The TxGNN model assigned this prediction a high rank (score 99.86%), likely capturing indirect network relationships between Canakinumab’s IL-1β inhibition mechanism and hepatic inflammatory pathology rather than a direct clinical or mechanistic signal. The single literature item retrieved (PMID 37354546) concerns bempedoic acid in cardiovascular prevention and is not relevant to this indication, confirming the absence of a real evidence base.
Clinical Trial Evidence
Currently no related clinical trials registered for Canakinumab in hepatic infarction.
Literature Evidence
| PMID | Year | Type | Journal | Key Findings |
|---|---|---|---|---|
| 37354546 | 2023 | RCT | JAMA | Bempedoic acid vs. placebo for primary cardiovascular prevention in statin-intolerant patients without prior cardiovascular events. Not relevant to Canakinumab or hepatic infarction — retrieved by indirect cardiovascular query association. |
Safety Considerations
Please refer to the SmPC for safety information.

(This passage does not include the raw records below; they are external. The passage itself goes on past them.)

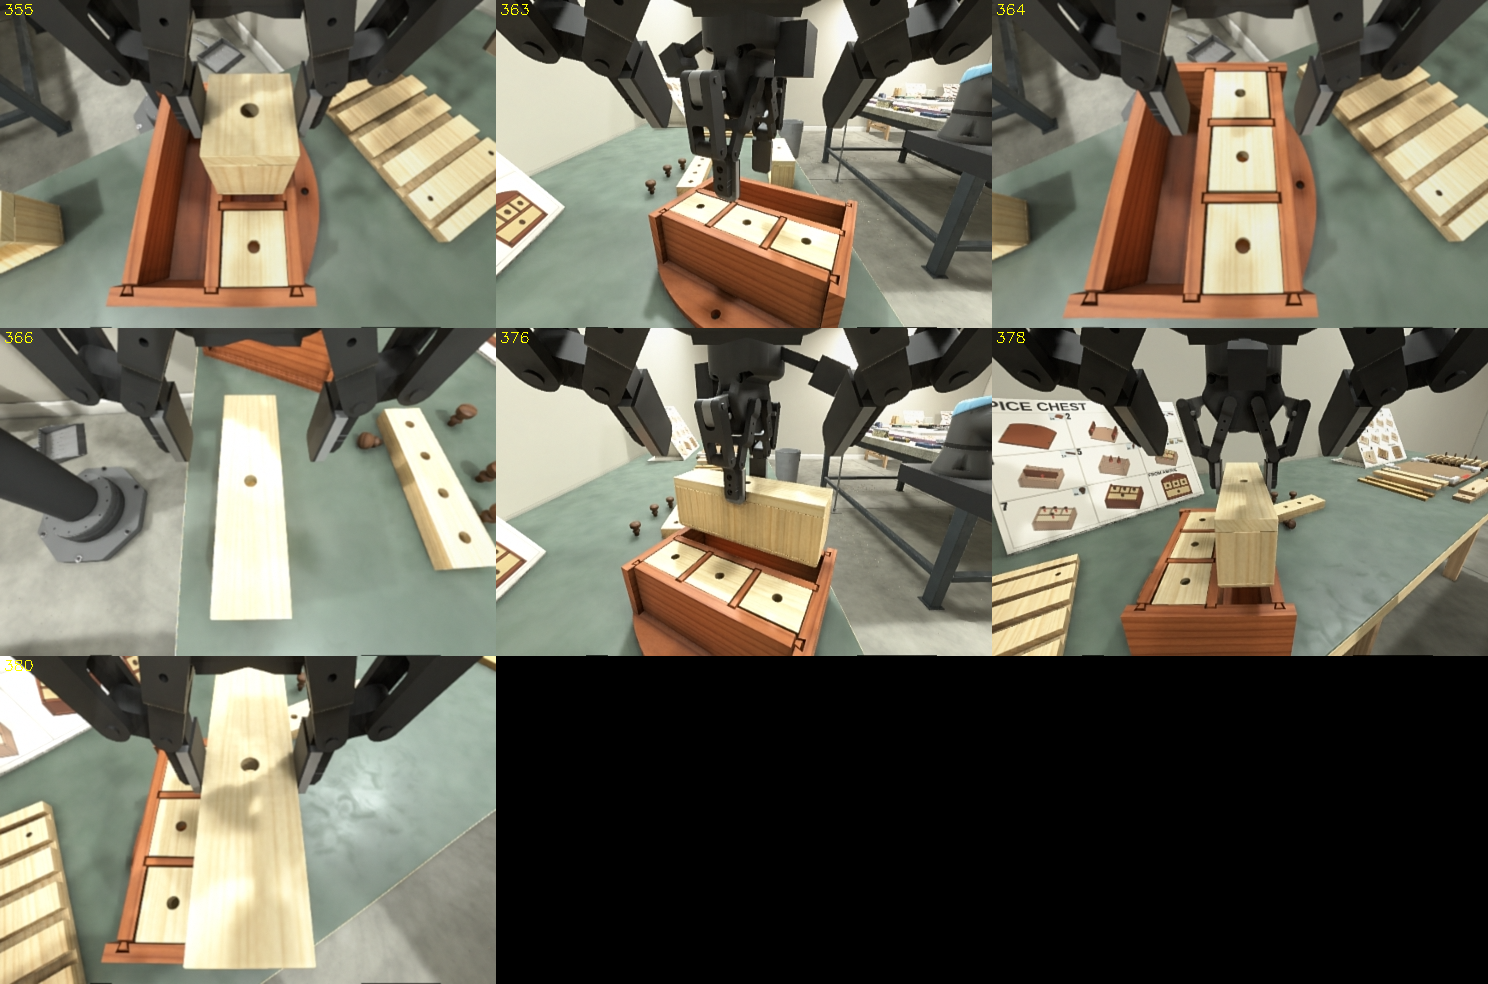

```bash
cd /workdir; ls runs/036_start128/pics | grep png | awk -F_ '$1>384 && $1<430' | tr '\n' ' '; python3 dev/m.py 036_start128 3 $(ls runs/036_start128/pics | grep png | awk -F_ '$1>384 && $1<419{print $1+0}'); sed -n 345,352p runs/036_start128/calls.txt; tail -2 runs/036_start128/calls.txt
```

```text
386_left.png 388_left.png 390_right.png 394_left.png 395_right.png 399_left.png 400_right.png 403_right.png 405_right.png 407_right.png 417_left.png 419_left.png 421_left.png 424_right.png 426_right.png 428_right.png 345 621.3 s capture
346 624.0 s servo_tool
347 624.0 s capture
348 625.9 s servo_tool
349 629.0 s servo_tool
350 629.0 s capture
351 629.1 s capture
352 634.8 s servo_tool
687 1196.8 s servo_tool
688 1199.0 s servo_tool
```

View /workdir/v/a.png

Taiwan TFDA SmPC label warnings and contraindications were not available in this evidence pack. Drug-drug interaction data query returned no results. Full safety evaluation requires TFDA label retrieval prior to any clinical consideration.
Conclusion and Next Steps
Decision: Hold
Rationale: Evidence for Canakinumab in hepatic infarction is entirely model-derived (L5) with no supporting clinical trials or directly relevant literature. Although the IL-1β pathway is biologically involved in hepatic ischemia-reperfusion injury, this mechanistic link has not been validated in any preclinical or clinical study, making advancement beyond a speculative hypothesis premature.
To proceed, the following is needed:
- Preclinical studies (e.g., murine hepatic IRI models) evaluating IL-1β blockade in hepatic infarction to establish proof of concept
- Mechanism of action clarification specifically in the context of hepatic vascular injury
- Taiwan TFDA SmPC retrieval for complete safety profiling (warnings, contraindications)
- Drug-drug interaction assessment in hepatic disease populations
- Identification of a clinically plausible patient subgroup (e.g., post-transplant hepatic IRI with excessive inflammatory response) where IL-1β neutralization could offer benefit
- Prioritization recommendation: Redirect resources toward the FMF (rank #6, L1, 7 trials) and periodic fever syndrome (rank #5, L3, 19 publications) predictions, where the mechanistic basis is established and regulatory precedent exists in other jurisdictions
Disclaimer
This content is for research purposes only and does not constitute medical advice. Clinical validation is required before any clinical application.